An "improvement" of 2 points for fatigue could also indicate a worsening, depending on how the CFQ is interpreted (which I've discussed elsewhere).
@Lucibee Table 3 in the supplementary material to Collin and Crawley’s 2017 paper demonstrates exactly the effect you suggest, where a decrease of 2 points on the Chalder Fatigue Questionnaire, used in PACE as indicating improvement in fatigue, can occur when the patient has deteriorated.
The patients who reported themselves “very much worse” (n=11) at 1 year follow-up after specialist treatment had a mean change in their Chalder Fatigue Questionnaire score of -2.27, with 95% CI of -4.77, 0.22.
The patients who reported themselves “much worse” (n=23) at 1 year follow-up after specialist treatment had a mean change in their CFQ score of -0.26, but the 95% CI was -2.81, 2.29.
Similarly, the 95% CI for those who reported themselves “a little worse” also includes -2:
The patients who reported themselves “a little worse” (n=51) at 1 year follow-up after specialist treatment had a mean change in their Chalder Fatigue Questionnaire score of -1.24, with 95% CI of -3.08, 0.61.
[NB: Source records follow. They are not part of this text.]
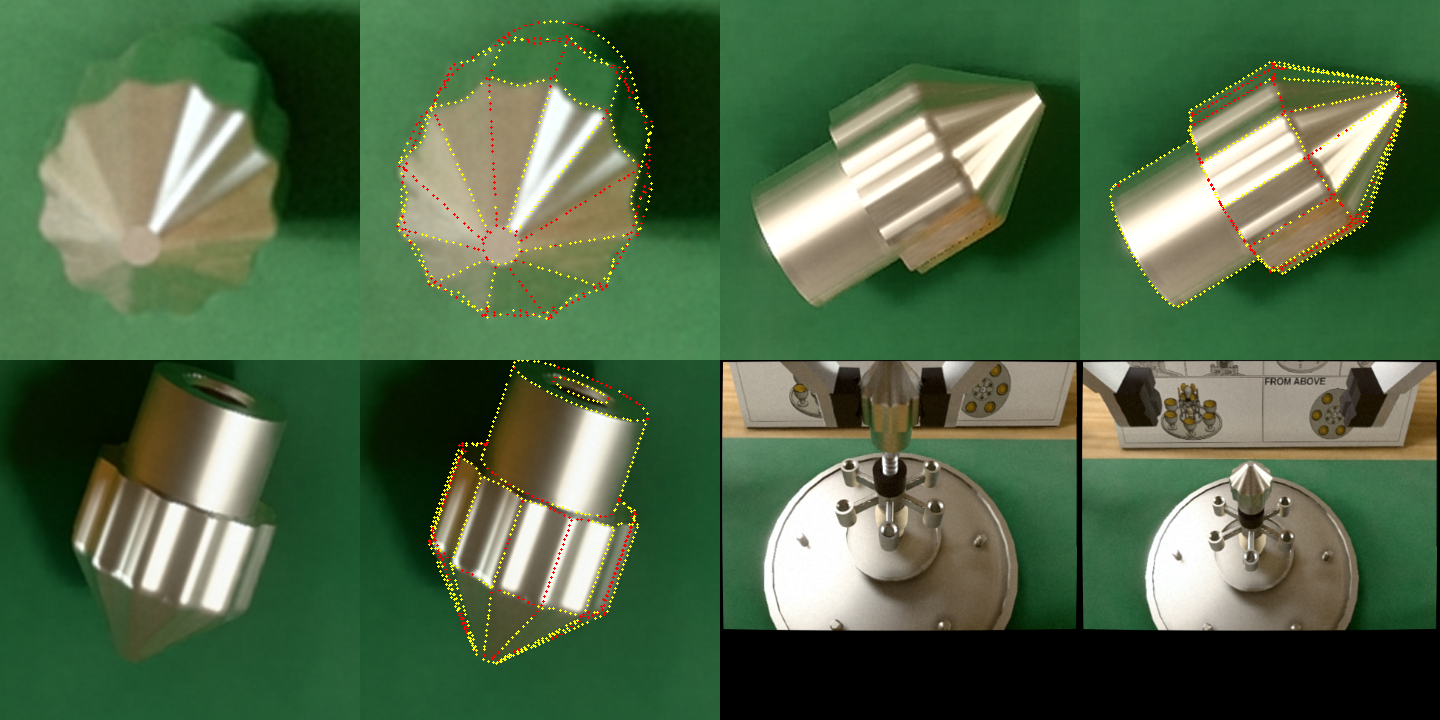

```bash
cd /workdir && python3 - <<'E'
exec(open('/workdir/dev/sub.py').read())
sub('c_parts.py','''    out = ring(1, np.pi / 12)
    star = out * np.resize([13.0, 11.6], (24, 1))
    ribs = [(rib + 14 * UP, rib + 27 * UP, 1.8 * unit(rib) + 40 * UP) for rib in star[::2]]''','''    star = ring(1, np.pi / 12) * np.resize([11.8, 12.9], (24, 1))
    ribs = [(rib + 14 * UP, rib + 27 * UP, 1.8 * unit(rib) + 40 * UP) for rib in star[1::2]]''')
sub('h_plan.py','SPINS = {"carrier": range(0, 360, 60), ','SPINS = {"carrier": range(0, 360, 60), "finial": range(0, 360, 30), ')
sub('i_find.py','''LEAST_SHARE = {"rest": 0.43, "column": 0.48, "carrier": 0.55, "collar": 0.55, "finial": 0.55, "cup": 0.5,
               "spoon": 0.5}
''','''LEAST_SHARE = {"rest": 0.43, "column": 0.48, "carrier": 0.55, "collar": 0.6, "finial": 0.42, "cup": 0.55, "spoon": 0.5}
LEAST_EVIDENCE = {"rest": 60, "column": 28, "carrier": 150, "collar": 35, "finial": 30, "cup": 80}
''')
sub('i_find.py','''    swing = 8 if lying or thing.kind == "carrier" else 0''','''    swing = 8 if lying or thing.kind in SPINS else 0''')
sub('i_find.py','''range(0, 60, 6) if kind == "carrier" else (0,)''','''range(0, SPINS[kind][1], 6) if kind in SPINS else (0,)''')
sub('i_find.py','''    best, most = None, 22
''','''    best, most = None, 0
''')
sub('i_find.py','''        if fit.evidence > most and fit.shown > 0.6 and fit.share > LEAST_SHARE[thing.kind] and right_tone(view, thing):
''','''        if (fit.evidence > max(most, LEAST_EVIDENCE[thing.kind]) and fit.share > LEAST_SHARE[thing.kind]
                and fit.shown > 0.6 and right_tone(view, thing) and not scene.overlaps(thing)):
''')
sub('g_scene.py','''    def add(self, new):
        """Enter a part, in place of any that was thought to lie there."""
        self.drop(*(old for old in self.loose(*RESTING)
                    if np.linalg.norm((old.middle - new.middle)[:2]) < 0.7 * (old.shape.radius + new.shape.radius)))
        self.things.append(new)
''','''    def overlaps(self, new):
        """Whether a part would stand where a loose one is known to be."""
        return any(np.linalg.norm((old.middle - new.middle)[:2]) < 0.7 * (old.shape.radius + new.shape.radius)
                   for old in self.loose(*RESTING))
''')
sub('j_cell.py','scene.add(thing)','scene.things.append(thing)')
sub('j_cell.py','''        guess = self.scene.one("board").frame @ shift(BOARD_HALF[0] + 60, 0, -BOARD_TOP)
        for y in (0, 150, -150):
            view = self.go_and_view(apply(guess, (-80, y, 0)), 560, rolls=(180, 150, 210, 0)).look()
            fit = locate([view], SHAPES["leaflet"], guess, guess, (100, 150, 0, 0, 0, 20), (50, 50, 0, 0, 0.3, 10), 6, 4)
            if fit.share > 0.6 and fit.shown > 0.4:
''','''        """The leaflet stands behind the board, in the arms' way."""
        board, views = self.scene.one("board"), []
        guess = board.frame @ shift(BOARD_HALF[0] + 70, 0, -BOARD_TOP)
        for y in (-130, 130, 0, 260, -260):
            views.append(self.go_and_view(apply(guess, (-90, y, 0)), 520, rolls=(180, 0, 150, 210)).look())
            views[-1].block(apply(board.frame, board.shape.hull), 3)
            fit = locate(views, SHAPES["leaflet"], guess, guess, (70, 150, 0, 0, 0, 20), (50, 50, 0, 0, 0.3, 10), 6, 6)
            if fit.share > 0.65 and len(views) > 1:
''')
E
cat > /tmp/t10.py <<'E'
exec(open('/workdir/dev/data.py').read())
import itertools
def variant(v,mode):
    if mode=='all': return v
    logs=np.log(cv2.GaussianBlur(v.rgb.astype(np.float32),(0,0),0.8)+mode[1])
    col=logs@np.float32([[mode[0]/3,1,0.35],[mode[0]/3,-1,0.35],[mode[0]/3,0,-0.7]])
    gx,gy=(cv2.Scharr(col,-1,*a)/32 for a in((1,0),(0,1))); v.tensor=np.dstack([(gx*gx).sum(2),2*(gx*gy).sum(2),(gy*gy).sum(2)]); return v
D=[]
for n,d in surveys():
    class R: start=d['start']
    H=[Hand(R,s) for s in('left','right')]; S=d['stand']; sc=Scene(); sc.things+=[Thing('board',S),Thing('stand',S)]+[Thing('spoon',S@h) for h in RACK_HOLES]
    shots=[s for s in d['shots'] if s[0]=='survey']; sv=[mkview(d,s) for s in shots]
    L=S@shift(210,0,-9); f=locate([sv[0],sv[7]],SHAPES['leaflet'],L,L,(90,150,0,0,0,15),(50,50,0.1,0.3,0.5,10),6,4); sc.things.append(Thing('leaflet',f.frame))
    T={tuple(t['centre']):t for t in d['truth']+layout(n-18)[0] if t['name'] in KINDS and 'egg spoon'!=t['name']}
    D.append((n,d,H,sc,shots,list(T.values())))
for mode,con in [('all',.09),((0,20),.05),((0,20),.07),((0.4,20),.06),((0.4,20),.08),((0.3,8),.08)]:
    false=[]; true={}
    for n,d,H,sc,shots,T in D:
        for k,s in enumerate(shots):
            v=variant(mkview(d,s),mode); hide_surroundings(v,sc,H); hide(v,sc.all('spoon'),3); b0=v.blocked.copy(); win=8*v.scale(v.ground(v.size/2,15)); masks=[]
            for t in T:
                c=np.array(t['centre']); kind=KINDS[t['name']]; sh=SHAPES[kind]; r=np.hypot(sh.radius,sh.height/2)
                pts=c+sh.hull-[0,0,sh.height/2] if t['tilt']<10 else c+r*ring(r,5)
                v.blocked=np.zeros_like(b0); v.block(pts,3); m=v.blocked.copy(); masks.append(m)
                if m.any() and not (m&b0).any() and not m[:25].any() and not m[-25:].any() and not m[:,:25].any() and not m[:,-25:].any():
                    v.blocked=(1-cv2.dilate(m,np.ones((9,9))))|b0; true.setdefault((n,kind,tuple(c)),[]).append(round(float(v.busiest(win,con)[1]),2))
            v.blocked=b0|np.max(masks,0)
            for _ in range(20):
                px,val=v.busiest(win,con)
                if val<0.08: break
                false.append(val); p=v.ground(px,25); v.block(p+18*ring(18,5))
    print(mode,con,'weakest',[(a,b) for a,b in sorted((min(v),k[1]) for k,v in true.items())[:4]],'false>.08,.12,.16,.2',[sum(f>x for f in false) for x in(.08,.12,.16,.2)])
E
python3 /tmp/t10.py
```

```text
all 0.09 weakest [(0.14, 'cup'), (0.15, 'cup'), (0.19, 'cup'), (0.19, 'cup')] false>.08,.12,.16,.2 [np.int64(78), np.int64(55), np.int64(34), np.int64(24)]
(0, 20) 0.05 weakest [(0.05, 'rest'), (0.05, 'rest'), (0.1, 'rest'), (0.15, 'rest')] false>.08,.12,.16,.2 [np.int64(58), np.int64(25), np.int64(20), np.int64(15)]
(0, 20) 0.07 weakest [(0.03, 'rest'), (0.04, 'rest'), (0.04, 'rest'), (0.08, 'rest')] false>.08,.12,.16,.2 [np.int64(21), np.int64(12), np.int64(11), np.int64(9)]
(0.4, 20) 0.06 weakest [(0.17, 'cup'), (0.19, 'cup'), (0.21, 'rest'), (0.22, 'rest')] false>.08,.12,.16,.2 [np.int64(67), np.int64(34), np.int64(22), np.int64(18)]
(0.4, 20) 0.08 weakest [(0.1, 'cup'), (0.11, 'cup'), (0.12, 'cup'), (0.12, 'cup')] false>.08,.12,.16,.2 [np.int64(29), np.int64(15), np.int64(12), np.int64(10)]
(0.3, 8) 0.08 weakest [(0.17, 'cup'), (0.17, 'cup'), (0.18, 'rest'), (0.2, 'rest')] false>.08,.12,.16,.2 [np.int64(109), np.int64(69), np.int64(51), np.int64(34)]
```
The patients who reported themselves “no change” (n=65) at 1 year follow-up after specialist treatment had a mean change in their CFQ score of -2.28, with 95% CI of -3.59, -0.96.
It is only when patients reported themselves better that we leave the -2 realm, with mean changes in their CFQ scores of:
A little better (n=157) -5.90
Much better (n=92) -11.0
Very much better (n=25) -14.9
I can’t find a way of linking to the supplementary material or copying the relevant row of the table – but it’s well worth a look.
The Collin and Crawley 2017 paper is here:
https://www.ncbi.nlm.nih.gov/pmc/articles/PMC5513420/
Please do check the original source before quoting these figures or interpretation as I have brain fog!
Someone with number skills could look at the FOI dataset from PACE and create a table showing how the PACE data compare to this. Mean change in Chalder Fatigue scores at 52 weeks according to patient-rated Clinical Global Impression scores. Any takers? I think we'd expect bigger changes, but the pattern/trend seems likely to be in the PACE data too.